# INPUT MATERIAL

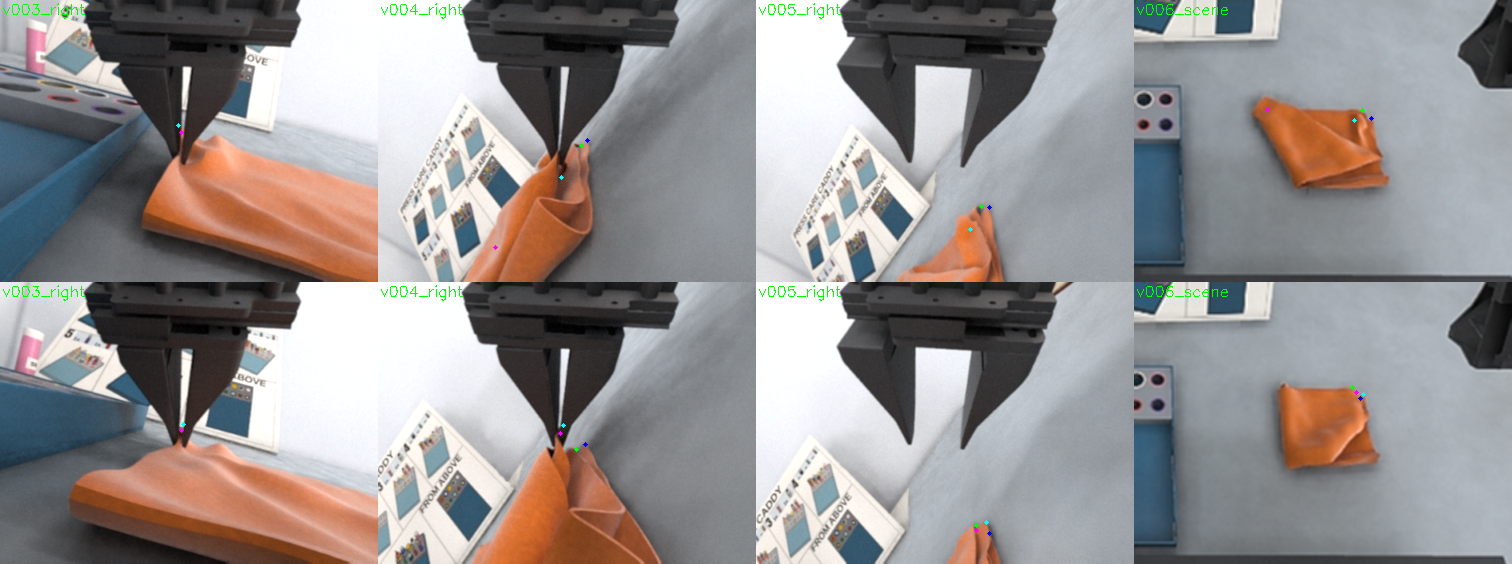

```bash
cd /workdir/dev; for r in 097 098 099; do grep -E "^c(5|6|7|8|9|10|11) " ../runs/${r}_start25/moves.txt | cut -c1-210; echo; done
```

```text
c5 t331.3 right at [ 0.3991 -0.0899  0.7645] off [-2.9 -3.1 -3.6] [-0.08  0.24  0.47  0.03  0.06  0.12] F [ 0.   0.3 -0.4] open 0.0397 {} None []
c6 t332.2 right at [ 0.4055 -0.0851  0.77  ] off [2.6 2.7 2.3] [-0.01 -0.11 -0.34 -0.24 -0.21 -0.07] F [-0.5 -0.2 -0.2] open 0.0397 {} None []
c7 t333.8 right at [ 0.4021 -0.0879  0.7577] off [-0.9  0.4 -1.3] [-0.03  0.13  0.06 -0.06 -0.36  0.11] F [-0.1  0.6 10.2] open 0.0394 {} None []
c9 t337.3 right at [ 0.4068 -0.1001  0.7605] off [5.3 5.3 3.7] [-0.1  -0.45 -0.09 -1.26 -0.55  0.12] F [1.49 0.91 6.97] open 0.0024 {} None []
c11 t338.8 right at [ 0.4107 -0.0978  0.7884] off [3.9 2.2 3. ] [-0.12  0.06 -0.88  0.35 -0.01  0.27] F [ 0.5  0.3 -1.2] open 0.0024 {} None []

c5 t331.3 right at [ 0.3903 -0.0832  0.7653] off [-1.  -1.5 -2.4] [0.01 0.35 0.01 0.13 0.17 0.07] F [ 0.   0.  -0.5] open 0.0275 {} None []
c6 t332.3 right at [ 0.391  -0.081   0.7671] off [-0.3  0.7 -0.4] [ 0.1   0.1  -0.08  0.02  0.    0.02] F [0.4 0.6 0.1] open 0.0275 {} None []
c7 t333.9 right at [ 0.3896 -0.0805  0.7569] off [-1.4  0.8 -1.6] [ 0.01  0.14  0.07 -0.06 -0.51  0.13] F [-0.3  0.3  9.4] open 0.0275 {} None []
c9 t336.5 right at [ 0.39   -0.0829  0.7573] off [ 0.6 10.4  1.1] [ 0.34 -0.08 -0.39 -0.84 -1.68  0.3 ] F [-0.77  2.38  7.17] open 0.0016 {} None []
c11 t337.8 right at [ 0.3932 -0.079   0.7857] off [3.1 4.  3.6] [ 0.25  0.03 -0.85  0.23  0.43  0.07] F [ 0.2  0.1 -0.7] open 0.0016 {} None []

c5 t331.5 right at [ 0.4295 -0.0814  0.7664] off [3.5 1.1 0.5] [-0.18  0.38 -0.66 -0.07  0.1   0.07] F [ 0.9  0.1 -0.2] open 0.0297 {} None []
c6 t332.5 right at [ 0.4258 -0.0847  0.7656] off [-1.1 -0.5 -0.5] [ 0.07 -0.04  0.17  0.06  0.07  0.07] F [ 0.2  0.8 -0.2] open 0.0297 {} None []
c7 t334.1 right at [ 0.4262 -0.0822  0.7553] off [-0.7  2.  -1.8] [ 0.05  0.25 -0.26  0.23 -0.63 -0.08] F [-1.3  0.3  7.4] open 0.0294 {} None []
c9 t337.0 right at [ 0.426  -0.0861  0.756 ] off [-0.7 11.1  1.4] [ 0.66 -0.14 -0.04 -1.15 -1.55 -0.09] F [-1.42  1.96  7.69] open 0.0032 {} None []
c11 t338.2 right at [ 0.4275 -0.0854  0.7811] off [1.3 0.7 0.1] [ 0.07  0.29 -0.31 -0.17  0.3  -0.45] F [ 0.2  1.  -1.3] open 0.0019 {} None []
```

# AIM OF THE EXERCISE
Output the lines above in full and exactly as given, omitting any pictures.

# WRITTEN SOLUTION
```bash
cd /workdir/dev; for r in 097 098 099; do grep -E "^c(5|6|7|8|9|10|11) " ../runs/${r}_start25/moves.txt | cut -c1-210; echo; done
```

```text
c5 t331.3 right at [ 0.3991 -0.0899  0.7645] off [-2.9 -3.1 -3.6] [-0.08  0.24  0.47  0.03  0.06  0.12] F [ 0.   0.3 -0.4] open 0.0397 {} None []
c6 t332.2 right at [ 0.4055 -0.0851  0.77  ] off [2.6 2.7 2.3] [-0.01 -0.11 -0.34 -0.24 -0.21 -0.07] F [-0.5 -0.2 -0.2] open 0.0397 {} None []
c7 t333.8 right at [ 0.4021 -0.0879  0.7577] off [-0.9  0.4 -1.3] [-0.03  0.13  0.06 -0.06 -0.36  0.11] F [-0.1  0.6 10.2] open 0.0394 {} None []
c9 t337.3 right at [ 0.4068 -0.1001  0.7605] off [5.3 5.3 3.7] [-0.1  -0.45 -0.09 -1.26 -0.55  0.12] F [1.49 0.91 6.97] open 0.0024 {} None []
c11 t338.8 right at [ 0.4107 -0.0978  0.7884] off [3.9 2.2 3. ] [-0.12  0.06 -0.88  0.35 -0.01  0.27] F [ 0.5  0.3 -1.2] open 0.0024 {} None []

c5 t331.3 right at [ 0.3903 -0.0832  0.7653] off [-1.  -1.5 -2.4] [0.01 0.35 0.01 0.13 0.17 0.07] F [ 0.   0.  -0.5] open 0.0275 {} None []
c6 t332.3 right at [ 0.391  -0.081   0.7671] off [-0.3  0.7 -0.4] [ 0.1   0.1  -0.08  0.02  0.    0.02] F [0.4 0.6 0.1] open 0.0275 {} None []
c7 t333.9 right at [ 0.3896 -0.0805  0.7569] off [-1.4  0.8 -1.6] [ 0.01  0.14  0.07 -0.06 -0.51  0.13] F [-0.3  0.3  9.4] open 0.0275 {} None []
c9 t336.5 right at [ 0.39   -0.0829  0.7573] off [ 0.6 10.4  1.1] [ 0.34 -0.08 -0.39 -0.84 -1.68  0.3 ] F [-0.77  2.38  7.17] open 0.0016 {} None []
c11 t337.8 right at [ 0.3932 -0.079   0.7857] off [3.1 4.  3.6] [ 0.25  0.03 -0.85  0.23  0.43  0.07] F [ 0.2  0.1 -0.7] open 0.0016 {} None []

c5 t331.5 right at [ 0.4295 -0.0814  0.7664] off [3.5 1.1 0.5] [-0.18  0.38 -0.66 -0.07  0.1   0.07] F [ 0.9  0.1 -0.2] open 0.0297 {} None []
c6 t332.5 right at [ 0.4258 -0.0847  0.7656] off [-1.1 -0.5 -0.5] [ 0.07 -0.04  0.17  0.06  0.07  0.07] F [ 0.2  0.8 -0.2] open 0.0297 {} None []
c7 t334.1 right at [ 0.4262 -0.0822  0.7553] off [-0.7  2.  -1.8] [ 0.05  0.25 -0.26  0.23 -0.63 -0.08] F [-1.3  0.3  7.4] open 0.0294 {} None []
c9 t337.0 right at [ 0.426  -0.0861  0.756 ] off [-0.7 11.1  1.4] [ 0.66 -0.14 -0.04 -1.15 -1.55 -0.09] F [-1.42  1.96  7.69] open 0.0032 {} None []
c11 t338.2 right at [ 0.4275 -0.0854  0.7811] off [1.3 0.7 0.1] [ 0.07  0.29 -0.31 -0.17  0.3  -0.45] F [ 0.2  1.  -1.3] open 0.0019 {} None []
```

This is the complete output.